Selective CO hydrogenation of cinnamaldehyde over Ir-based catalysts and its comparison with C–O hydrogenolysis of polyols†

Ir-based bimetallic catalysts supported on rutile TiO₂ with low surface area were applied to the selective hydrogenation of cinnamaldehyde to cinnamyl alcohol. Ir–FeO_x/rutile (Ir: 3 wt%, Fe/Ir = 0.1 (molar basis)) was particularly effective. The Ir–FeO_x/rutile catalyst could be applied to the selective hydrogenation of various unsaturated aldehydes (crotonaldehyde, furfural, 2-hexenal and citral) to unsaturated alcohols (≥95% selectivity, ≥81% yield). Since Ir-FeO_x/rutile catalysts have also been reported to be effective in C–O hydrogenolysis of 1,2-diols to 2-monoalcohols, the structure-performance relationship was closely compared between hydrogenation and C–O hydrogenolysis. The optimum catalyst for hydrogenation had a lower Ir loading and a lower Fe/Ir ratio than that for C–O hydrogenolysis. In addition, high-temperature reduction of the catalyst decreased the activity in cinnamaldehyde hydrogenation, while the effect of reduction temperature was reported to be small in C–O hydrogenolysis.
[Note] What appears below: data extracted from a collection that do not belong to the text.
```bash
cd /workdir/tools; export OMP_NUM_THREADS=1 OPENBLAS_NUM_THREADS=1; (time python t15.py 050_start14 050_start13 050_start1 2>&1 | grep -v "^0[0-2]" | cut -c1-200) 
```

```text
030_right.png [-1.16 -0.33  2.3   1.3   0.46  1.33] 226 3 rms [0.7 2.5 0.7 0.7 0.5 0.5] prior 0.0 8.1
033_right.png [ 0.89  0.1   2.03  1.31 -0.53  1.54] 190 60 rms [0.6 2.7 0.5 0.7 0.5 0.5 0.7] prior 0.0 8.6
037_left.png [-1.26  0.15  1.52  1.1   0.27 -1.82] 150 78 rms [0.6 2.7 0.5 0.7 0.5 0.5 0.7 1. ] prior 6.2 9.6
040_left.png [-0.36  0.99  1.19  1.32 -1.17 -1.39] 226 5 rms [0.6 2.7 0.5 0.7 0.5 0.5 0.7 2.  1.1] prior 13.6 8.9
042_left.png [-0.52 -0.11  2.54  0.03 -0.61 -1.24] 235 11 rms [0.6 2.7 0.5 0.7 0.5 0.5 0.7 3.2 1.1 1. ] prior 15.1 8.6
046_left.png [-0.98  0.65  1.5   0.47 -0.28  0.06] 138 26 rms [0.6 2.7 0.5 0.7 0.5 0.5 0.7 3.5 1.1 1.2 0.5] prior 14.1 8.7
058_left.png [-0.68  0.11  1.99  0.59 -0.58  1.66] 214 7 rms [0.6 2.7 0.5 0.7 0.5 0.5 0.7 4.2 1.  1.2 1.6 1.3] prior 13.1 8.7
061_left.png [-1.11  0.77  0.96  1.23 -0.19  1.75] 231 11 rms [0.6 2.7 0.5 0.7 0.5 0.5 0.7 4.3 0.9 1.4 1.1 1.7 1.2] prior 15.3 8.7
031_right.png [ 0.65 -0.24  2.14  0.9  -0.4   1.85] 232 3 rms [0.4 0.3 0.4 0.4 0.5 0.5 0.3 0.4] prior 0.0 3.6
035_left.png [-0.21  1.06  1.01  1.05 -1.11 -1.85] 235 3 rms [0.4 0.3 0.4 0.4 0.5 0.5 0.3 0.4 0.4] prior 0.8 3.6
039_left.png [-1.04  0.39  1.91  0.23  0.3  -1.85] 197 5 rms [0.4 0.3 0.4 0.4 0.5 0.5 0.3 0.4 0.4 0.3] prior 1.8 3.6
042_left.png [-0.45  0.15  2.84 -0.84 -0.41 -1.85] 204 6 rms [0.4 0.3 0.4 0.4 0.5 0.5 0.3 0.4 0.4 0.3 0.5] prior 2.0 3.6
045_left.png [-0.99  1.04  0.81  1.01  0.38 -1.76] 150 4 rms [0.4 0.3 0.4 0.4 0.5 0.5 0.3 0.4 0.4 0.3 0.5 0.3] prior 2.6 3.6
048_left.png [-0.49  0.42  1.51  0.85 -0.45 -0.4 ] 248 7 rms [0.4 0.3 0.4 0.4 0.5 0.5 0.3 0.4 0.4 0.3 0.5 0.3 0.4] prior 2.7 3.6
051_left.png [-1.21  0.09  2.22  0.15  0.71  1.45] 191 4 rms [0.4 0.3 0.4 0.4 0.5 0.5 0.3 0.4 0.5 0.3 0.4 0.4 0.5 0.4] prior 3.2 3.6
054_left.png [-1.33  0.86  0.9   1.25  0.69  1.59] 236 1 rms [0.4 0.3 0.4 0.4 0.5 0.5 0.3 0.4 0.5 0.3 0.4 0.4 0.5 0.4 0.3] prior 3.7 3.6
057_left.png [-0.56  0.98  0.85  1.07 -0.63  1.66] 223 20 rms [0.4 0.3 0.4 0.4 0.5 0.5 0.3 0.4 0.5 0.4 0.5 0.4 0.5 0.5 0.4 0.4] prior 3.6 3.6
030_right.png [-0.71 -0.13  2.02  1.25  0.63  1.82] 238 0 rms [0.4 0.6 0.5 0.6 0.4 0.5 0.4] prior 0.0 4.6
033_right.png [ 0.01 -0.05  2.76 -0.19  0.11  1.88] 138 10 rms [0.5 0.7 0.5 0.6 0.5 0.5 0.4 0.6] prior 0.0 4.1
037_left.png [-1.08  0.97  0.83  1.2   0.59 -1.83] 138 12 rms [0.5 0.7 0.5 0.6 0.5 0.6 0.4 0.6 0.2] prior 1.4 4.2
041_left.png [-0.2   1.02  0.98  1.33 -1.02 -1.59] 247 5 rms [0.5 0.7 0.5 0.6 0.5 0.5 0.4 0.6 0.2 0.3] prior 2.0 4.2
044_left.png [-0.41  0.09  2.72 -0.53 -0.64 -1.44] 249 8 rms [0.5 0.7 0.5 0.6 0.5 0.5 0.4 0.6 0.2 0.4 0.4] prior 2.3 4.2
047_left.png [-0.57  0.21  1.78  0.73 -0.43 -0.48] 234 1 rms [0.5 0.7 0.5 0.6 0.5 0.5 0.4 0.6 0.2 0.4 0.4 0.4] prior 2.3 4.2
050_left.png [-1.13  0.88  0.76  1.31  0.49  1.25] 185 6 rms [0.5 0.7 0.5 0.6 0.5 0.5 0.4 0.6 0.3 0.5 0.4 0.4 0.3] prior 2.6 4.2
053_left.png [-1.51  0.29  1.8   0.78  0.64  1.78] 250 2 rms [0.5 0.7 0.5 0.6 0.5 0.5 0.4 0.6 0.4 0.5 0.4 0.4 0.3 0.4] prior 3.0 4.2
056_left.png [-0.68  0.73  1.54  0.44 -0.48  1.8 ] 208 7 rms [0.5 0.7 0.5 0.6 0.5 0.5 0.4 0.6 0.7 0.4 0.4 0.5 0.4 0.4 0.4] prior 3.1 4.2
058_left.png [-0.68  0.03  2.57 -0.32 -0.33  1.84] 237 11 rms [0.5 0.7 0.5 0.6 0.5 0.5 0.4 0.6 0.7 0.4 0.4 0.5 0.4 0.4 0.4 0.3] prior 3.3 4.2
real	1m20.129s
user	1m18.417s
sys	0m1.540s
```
Characterization using transmission electron microscopy (TEM), CO adsorption, XPS and FT-IR suggested a similar structure for the optimized catalysts in the two reactions: Ir–Fe alloy and Fe^m+ species modifying the alloy surface. However, a higher Fe^m+/Fe⁰ ratio was observed for the optimized catalyst in cinnamaldehyde hydrogenation. From the kinetic studies (first-order with respect to H₂ pressure and zero-order with respect to cinnamaldehyde concentration, similar to C–O hydrogenolysis), the nucleophilic attack of the hydride species on the adsorbed cinnamaldehyde was considered the rate-determining step. The Ir–Fe alloy imparted the hydride nature to the adsorbed hydrogen species, and the Fe^m+ modifier served as the adsorption site. In cinnamaldehyde hydrogenation, supplying adsorption sites for cinnamaldehyde was more effective.